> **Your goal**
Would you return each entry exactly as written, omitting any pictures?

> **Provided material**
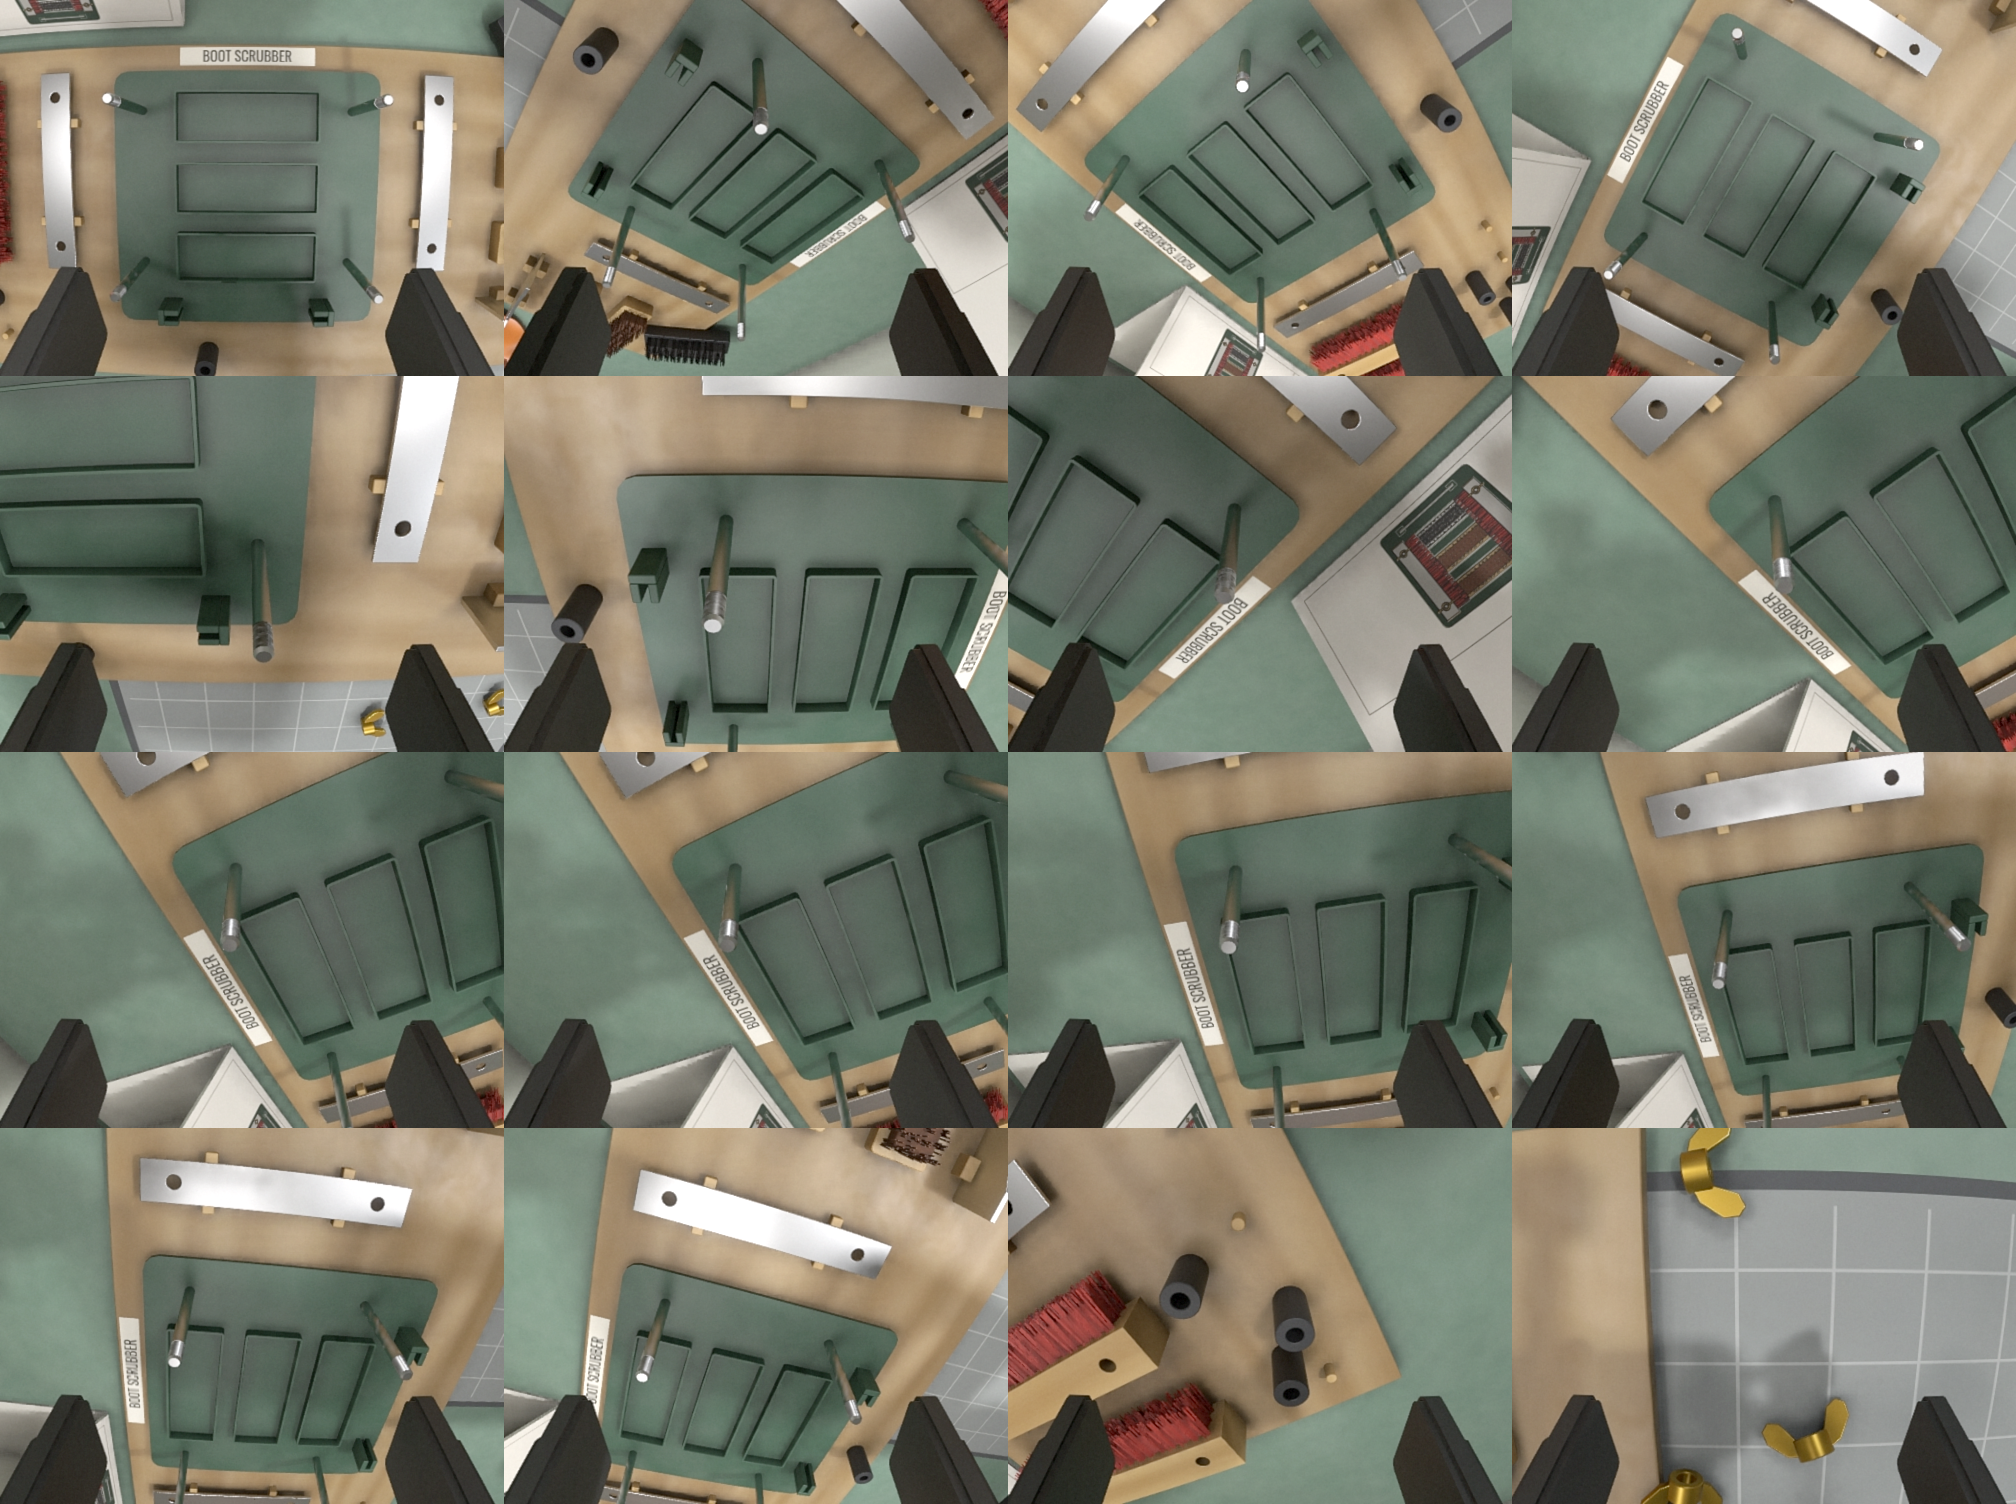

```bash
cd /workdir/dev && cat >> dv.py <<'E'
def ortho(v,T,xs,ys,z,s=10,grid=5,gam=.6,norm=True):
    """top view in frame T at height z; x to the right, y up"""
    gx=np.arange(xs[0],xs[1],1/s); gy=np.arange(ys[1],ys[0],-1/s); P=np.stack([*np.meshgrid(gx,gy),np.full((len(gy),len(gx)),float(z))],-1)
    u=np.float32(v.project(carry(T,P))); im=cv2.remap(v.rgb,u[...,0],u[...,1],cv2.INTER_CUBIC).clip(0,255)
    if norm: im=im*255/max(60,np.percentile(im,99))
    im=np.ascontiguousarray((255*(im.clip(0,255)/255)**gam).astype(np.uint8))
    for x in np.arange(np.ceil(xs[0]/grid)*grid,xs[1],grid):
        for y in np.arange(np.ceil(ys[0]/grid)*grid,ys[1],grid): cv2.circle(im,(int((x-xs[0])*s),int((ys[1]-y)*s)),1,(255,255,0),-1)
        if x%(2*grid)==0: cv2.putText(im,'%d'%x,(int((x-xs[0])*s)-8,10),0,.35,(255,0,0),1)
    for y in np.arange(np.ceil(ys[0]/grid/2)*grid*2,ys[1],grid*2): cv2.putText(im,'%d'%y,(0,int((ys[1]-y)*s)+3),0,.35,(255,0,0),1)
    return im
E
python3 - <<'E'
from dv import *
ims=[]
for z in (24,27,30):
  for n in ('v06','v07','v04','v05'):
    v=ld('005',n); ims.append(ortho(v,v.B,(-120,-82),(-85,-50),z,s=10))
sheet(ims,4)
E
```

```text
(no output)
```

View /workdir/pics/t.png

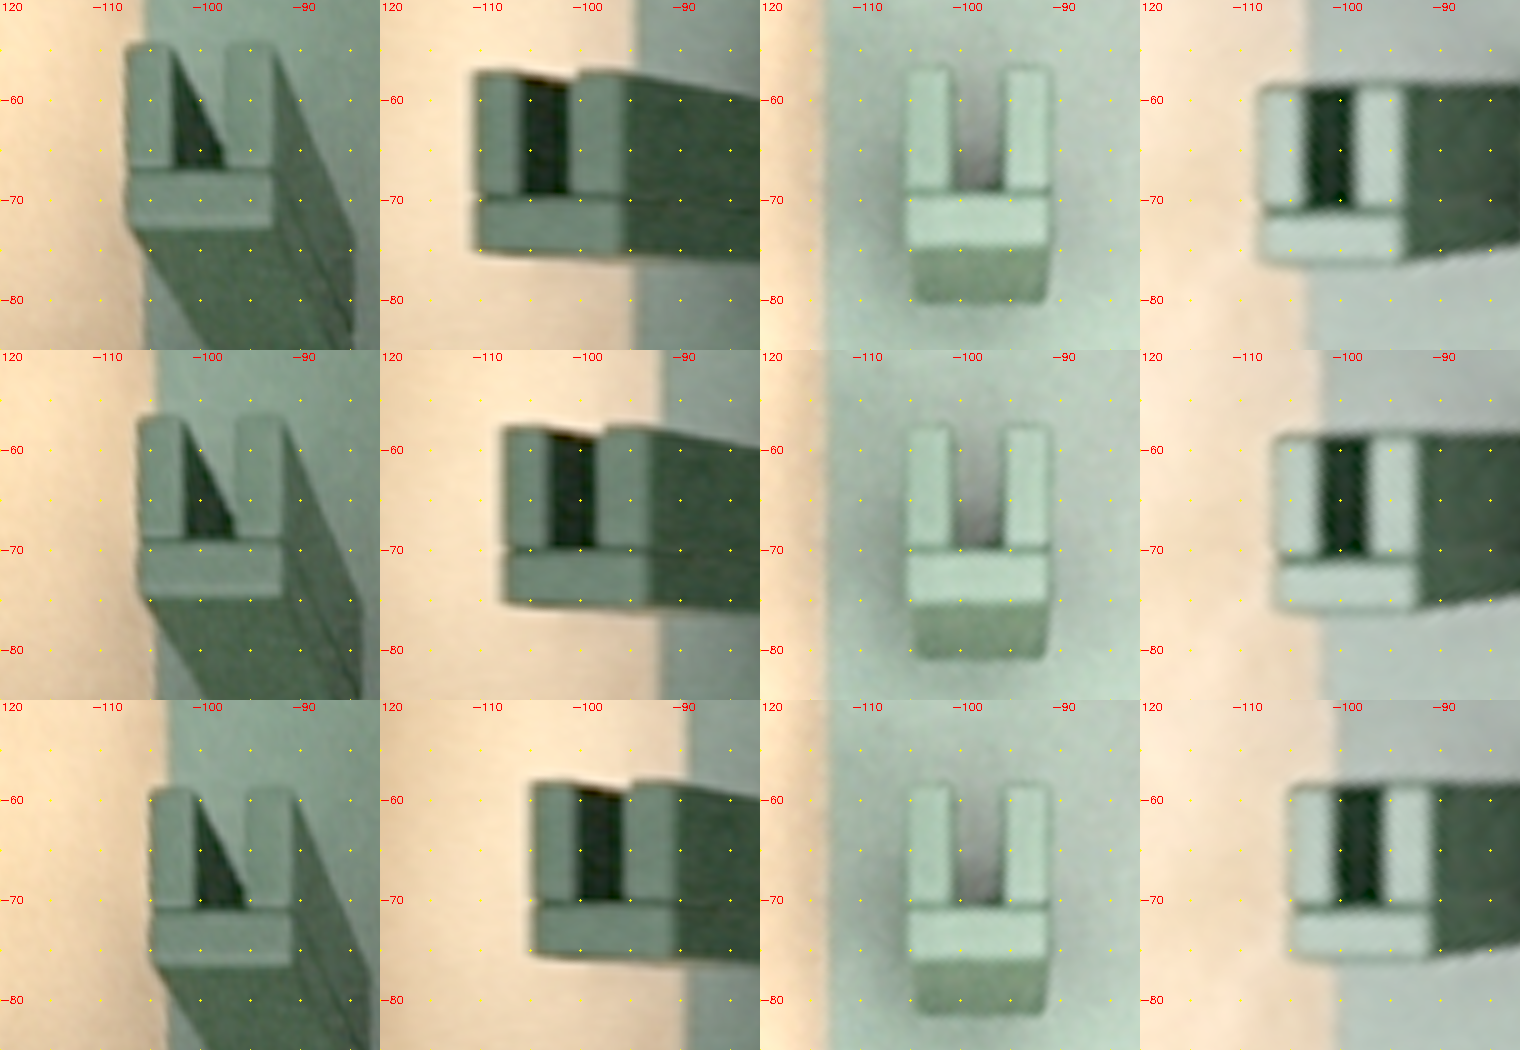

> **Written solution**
```bash
cd /workdir/dev && cat >> dv.py <<'E'
def ortho(v,T,xs,ys,z,s=10,grid=5,gam=.6,norm=True):
    """top view in frame T at height z; x to the right, y up"""
    gx=np.arange(xs[0],xs[1],1/s); gy=np.arange(ys[1],ys[0],-1/s); P=np.stack([*np.meshgrid(gx,gy),np.full((len(gy),len(gx)),float(z))],-1)
    u=np.float32(v.project(carry(T,P))); im=cv2.remap(v.rgb,u[...,0],u[...,1],cv2.INTER_CUBIC).clip(0,255)
    if norm: im=im*255/max(60,np.percentile(im,99))
    im=np.ascontiguousarray((255*(im.clip(0,255)/255)**gam).astype(np.uint8))
    for x in np.arange(np.ceil(xs[0]/grid)*grid,xs[1],grid):
        for y in np.arange(np.ceil(ys[0]/grid)*grid,ys[1],grid): cv2.circle(im,(int((x-xs[0])*s),int((ys[1]-y)*s)),1,(255,255,0),-1)
        if x%(2*grid)==0: cv2.putText(im,'%d'%x,(int((x-xs[0])*s)-8,10),0,.35,(255,0,0),1)
    for y in np.arange(np.ceil(ys[0]/grid/2)*grid*2,ys[1],grid*2): cv2.putText(im,'%d'%y,(0,int((ys[1]-y)*s)+3),0,.35,(255,0,0),1)
    return im
E
python3 - <<'E'
from dv import *
ims=[]
for z in (24,27,30):
  for n in ('v06','v07','v04','v05'):
    v=ld('005',n); ims.append(ortho(v,v.B,(-120,-82),(-85,-50),z,s=10))
sheet(ims,4)
E
```

```text
(no output)
```

View /workdir/pics/t.png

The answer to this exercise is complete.